Kesalahan ditemukan oleh tim Ledger Donjon menggunakan sistem deteksi kerentanan yang dibangun berbasis kecerdasan buatan, menurut manajer senior. Masalah tersebut memengaruhi fitur tanda tangan transparan, yang seharusnya menampilkan rincian transaksi di layar—jumlah, alamat, dan tindakan smart contract—sebelum dikonfirmasi oleh pengguna.

Ledger merilis patch sekitar dua minggu sebelum hal ini diketahui secara publik. Pengguna dengan firmware dan aplikasi terbaru dilindungi, jamin para pengembang. Hingga 24 Agustus, belum ada kasus pencurian yang dikonfirmasi terkait kerentanan ini.

Peneliti TestMachine yang menggunakan alat AI Azimuth melaporkan bahwa peretas dapat mengganti data transaksi dan mengirimkan perintah kompetitif yang mereka inginkan pada saat pengguna Ledger masih memeriksa transaksi asli. Akibatnya, perangkat dapat menampilkan satu transaksi sambil menandatangani transaksi lainnya.
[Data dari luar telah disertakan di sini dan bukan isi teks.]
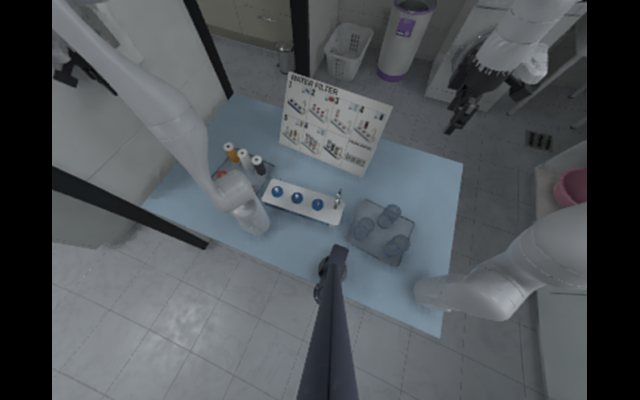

TestMachine menyatakan kerentanan ini memengaruhi beberapa model dompet perangkat keras, termasuk Nano X, Nano S Plus, Stax, dan Apex.

Ledger sendiri tidak merilis deskripsi teknis rinci tentang kerentanan tersebut maupun daftar versi dompet yang terdampak. Direktur Teknis Ledger mengatakan bahwa TestMachine menghubungi Ledger setelah perusahaan merilis perbaikan. Ia menyebut pernyataan TestMachine tentang relevansi masalah ini sebagai “upaya menimbulkan ketakutan demi menarik perhatian.” Sebaliknya

Analisis TestMachine menyatakan bahwa mereka telah membagikan hasil penelitian mereka dengan Ledger dan melepaskan hadiah.
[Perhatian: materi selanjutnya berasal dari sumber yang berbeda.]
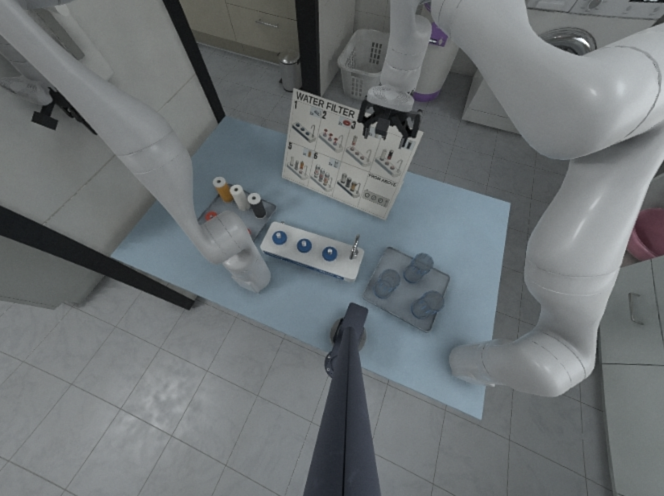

Ledger merekomendasikan pemilik dompet untuk memperbarui perangkat lunak Ledger Wallet, firmware perangkat, dan aplikasi yang terinstal di Ethereum. Pembaruan hanya antarmuka desktop atau seluler saja mungkin tidak cukup untuk aplikasi yang sudah usang di perangkat itu sendiri. Pengguna sebaiknya memeriksa rincian transaksi langsung di layar aman perangkat. Tanda tangan buta (blind signing) dapat berbahaya, karena perangkat tidak selalu mampu menampilkan setiap tindakan smart contract dalam format yang dapat dibaca, keluh para ahli Ledger.

Sebelumnya, peneliti blockchain anonim ZachXBT menyarankan para pengikutnya untuk berhenti menggunakan perangkat keras dompet Ledger. Detektif blockchain khawatir bahwa pembaruan yang terlalu sering mengubah antarmuka dan terkadang mengganggu fungsi dasar perangkat.
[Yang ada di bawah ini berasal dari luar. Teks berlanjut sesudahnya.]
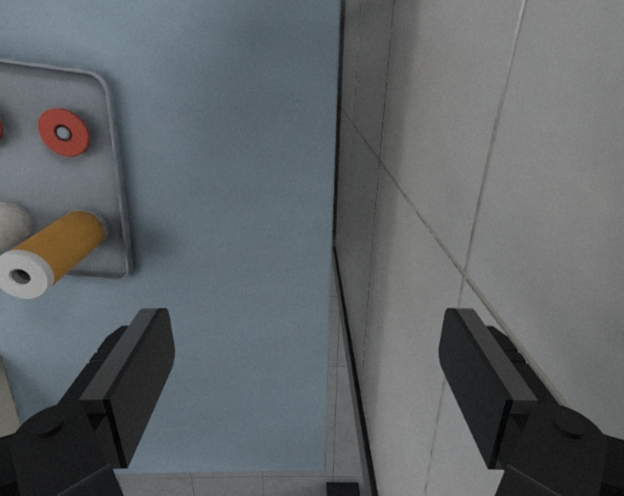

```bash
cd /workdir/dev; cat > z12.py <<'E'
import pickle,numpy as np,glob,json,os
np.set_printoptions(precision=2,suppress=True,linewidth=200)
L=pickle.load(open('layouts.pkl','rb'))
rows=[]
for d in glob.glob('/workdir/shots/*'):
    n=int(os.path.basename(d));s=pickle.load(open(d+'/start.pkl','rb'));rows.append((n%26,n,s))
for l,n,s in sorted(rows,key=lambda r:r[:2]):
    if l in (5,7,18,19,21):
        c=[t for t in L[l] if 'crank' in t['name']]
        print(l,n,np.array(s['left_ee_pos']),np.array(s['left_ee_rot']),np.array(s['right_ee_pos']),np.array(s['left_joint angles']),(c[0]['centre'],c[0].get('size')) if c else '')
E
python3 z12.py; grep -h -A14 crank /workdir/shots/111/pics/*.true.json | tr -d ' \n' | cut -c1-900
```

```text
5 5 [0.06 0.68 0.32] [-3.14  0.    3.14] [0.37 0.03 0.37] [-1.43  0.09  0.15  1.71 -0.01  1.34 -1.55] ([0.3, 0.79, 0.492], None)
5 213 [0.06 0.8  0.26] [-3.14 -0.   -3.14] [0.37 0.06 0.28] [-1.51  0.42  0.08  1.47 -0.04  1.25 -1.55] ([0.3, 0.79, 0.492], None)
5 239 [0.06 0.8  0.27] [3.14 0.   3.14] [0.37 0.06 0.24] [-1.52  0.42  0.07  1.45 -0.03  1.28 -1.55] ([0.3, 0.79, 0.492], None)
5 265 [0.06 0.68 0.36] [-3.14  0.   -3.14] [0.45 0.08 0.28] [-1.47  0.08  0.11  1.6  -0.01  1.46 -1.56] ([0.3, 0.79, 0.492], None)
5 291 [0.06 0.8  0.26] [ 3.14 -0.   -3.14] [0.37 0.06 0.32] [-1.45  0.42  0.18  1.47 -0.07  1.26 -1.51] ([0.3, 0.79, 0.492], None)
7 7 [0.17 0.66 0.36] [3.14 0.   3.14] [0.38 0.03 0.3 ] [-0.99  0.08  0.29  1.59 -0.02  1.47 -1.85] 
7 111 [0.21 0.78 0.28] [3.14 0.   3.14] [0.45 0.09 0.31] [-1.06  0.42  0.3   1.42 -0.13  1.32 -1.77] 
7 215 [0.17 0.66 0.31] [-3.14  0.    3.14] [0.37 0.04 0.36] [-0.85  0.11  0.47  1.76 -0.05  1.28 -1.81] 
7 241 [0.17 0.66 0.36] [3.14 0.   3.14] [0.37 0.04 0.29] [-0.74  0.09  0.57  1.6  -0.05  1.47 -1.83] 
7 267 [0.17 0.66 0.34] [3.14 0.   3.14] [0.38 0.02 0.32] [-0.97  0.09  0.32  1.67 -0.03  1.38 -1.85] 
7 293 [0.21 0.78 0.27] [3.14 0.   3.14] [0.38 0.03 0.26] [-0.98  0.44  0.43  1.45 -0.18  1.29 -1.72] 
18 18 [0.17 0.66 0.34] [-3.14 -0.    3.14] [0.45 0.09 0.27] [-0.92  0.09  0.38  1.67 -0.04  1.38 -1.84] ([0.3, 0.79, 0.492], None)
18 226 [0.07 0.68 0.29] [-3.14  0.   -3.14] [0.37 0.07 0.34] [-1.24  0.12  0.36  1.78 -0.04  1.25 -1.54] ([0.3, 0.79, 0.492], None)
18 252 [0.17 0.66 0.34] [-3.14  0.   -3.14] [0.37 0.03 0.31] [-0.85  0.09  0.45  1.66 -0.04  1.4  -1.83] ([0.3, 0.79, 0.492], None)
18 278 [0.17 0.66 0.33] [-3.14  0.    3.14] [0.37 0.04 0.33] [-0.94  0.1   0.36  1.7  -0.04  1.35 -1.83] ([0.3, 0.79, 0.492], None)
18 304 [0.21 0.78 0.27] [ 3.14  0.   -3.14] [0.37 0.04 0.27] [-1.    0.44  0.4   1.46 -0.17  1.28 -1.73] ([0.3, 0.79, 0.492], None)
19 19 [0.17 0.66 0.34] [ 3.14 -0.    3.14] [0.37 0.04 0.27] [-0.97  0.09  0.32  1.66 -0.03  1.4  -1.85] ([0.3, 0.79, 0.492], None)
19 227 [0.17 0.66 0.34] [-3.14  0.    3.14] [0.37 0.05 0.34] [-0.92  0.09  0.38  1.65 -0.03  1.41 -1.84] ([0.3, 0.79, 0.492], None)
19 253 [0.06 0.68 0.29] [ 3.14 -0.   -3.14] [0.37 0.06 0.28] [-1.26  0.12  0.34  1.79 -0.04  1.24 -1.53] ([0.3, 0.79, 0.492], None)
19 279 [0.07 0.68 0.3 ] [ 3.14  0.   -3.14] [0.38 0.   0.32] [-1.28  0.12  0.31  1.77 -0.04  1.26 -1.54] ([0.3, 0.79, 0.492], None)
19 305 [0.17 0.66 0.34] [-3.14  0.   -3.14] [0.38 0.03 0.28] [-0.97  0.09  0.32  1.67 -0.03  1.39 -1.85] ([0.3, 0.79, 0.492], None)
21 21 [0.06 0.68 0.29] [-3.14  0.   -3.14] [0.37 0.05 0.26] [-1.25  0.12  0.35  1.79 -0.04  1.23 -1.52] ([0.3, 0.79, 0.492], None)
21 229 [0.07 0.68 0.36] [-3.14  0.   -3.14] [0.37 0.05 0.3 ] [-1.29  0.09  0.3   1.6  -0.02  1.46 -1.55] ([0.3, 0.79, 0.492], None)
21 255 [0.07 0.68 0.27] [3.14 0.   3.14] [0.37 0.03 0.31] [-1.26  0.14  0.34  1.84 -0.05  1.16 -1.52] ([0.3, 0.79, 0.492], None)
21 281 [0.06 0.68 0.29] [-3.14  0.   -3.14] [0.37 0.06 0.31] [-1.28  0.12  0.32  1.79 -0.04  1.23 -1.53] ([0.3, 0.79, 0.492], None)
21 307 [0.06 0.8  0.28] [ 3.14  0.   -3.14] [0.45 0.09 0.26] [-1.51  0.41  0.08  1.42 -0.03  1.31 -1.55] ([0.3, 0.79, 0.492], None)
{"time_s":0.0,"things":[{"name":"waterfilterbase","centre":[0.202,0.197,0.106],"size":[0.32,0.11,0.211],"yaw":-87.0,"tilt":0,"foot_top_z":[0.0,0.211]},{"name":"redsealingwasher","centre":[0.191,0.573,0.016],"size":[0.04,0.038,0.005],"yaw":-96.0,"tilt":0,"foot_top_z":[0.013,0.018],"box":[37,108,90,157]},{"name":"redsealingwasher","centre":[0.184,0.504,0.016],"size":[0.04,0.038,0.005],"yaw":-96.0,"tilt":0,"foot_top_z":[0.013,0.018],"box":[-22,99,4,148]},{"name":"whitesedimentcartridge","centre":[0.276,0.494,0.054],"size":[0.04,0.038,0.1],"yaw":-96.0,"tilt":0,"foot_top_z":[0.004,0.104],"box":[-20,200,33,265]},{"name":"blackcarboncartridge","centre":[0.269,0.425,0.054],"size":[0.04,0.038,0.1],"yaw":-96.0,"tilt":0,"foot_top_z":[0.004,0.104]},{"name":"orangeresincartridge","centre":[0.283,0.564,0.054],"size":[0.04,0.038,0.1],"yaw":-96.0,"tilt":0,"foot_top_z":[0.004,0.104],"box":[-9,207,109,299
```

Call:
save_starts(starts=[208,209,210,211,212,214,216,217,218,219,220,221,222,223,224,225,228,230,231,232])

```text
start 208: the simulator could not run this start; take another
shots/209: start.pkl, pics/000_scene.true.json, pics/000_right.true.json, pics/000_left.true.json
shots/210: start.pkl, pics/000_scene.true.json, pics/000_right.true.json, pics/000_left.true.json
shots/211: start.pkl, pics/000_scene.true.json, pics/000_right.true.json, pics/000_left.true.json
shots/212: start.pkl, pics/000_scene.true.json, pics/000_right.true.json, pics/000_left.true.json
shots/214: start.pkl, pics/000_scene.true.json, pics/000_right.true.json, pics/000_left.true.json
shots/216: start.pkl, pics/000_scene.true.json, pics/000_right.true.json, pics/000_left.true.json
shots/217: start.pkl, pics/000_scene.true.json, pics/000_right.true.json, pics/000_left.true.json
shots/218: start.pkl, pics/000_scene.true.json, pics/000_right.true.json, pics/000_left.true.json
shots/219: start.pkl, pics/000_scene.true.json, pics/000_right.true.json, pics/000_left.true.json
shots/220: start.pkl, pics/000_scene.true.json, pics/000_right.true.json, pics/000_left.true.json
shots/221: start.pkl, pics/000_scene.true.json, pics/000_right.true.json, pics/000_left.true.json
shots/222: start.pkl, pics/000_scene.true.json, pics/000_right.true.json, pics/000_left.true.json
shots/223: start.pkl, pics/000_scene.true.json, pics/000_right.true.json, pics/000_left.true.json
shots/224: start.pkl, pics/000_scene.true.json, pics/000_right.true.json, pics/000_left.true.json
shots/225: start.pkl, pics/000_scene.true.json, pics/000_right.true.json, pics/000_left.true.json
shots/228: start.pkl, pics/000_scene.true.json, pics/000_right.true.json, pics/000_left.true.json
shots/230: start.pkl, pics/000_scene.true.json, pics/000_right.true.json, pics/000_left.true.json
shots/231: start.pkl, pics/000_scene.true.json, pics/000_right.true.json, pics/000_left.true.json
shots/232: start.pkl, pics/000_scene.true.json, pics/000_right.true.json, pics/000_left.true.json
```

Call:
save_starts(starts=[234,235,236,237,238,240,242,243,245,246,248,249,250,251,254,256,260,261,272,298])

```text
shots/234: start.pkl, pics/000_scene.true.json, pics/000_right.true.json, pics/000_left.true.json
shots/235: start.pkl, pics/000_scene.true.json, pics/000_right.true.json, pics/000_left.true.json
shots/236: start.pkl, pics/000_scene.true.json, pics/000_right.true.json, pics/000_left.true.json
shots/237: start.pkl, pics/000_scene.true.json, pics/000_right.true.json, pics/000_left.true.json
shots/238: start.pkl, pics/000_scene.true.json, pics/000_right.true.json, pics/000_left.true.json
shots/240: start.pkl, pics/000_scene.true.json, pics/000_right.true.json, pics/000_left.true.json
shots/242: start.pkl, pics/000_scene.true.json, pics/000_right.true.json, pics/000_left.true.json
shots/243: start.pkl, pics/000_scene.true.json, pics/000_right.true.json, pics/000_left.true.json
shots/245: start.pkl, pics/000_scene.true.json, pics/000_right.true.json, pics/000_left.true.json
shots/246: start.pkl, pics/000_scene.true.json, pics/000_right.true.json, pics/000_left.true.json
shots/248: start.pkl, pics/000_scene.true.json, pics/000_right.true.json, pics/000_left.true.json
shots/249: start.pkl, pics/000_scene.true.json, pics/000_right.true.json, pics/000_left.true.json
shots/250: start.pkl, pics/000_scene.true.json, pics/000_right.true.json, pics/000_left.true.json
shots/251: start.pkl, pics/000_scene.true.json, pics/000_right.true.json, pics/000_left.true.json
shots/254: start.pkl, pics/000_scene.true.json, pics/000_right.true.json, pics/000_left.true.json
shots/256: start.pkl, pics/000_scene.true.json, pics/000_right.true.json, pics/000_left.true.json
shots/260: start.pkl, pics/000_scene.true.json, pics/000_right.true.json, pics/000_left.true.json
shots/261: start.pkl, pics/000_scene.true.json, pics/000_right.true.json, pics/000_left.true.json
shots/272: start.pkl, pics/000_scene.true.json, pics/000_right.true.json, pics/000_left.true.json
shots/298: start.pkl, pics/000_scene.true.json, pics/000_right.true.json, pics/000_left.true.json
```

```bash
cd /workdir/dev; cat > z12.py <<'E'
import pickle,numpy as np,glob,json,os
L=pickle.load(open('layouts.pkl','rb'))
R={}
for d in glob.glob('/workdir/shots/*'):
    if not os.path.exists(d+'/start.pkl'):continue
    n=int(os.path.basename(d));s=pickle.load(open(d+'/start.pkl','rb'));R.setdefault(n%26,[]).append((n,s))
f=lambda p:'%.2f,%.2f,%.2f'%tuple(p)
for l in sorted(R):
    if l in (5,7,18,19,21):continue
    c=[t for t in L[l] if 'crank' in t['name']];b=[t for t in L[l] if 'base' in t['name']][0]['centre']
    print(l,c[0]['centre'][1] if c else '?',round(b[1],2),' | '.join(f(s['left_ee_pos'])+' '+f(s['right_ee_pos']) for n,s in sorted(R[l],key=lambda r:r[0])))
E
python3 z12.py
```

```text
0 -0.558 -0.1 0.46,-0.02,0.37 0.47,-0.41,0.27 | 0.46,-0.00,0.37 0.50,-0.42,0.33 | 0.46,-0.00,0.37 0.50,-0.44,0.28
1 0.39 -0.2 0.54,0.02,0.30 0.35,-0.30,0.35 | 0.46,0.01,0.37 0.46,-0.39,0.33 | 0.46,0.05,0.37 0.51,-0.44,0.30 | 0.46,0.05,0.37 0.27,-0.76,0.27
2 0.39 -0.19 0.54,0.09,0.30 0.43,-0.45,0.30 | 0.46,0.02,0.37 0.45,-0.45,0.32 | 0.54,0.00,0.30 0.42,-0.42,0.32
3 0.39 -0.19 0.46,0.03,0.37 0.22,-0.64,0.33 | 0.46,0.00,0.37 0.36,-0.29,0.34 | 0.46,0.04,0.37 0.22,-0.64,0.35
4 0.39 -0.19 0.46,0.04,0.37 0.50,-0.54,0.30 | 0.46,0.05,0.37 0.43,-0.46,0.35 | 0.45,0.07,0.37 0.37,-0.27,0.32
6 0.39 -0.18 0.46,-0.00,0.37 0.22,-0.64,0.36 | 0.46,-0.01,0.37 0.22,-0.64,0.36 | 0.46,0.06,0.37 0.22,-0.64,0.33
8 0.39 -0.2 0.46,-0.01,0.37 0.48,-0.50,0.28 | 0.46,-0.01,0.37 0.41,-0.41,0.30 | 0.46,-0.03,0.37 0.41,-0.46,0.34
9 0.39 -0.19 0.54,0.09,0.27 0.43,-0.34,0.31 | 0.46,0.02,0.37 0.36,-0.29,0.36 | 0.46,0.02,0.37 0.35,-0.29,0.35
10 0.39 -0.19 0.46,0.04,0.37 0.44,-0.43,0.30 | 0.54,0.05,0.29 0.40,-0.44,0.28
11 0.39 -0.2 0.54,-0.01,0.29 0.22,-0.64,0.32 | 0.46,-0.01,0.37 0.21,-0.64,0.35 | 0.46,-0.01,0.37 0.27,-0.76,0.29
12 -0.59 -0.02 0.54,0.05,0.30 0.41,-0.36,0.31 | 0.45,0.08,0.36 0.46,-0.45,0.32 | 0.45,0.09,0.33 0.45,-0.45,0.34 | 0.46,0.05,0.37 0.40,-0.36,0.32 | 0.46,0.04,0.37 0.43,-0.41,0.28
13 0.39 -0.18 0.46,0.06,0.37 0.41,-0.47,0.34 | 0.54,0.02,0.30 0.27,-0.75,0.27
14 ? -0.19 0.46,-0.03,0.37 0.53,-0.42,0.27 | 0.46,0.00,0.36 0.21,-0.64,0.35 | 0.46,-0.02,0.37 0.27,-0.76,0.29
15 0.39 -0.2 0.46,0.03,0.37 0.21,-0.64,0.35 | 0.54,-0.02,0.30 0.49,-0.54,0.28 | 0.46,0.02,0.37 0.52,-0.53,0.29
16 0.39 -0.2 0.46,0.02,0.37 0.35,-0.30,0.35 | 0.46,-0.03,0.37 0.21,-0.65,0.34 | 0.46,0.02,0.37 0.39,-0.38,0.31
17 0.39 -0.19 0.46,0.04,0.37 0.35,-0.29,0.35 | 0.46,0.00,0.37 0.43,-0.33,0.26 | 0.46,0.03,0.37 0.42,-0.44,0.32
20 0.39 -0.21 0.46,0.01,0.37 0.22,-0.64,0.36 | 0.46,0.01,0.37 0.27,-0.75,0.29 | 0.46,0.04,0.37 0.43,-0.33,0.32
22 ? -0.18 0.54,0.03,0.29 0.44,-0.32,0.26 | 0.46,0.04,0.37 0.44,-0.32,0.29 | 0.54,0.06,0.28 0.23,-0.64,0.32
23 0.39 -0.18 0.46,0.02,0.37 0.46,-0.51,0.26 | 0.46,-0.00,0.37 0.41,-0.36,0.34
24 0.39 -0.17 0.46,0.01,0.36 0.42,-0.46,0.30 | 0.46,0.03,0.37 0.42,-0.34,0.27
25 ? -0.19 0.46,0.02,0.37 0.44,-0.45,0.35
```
Penafian: Informasi pada halaman ini mungkin telah diperoleh dari pihak ketiga dan tidak mencerminkan pandangan atau opini KuCoin. Konten ini disediakan hanya untuk tujuan informasi umum, tanpa representasi atau jaminan apa pun, dan tidak dapat ditafsirkan sebagai saran keuangan atau investasi. KuCoin tidak bertanggung jawab terhadap segala kesalahan atau kelalaian, atau hasil apa pun yang keluar dari penggunaan informasi ini. Berinvestasi di aset digital dapat berisiko. Harap mengevaluasi risiko produk dan toleransi risiko Anda secara cermat berdasarkan situasi keuangan Anda sendiri. Untuk informasi lebih lanjut, silakan lihat Ketentuan Penggunaan dan Pengungkapan Risiko.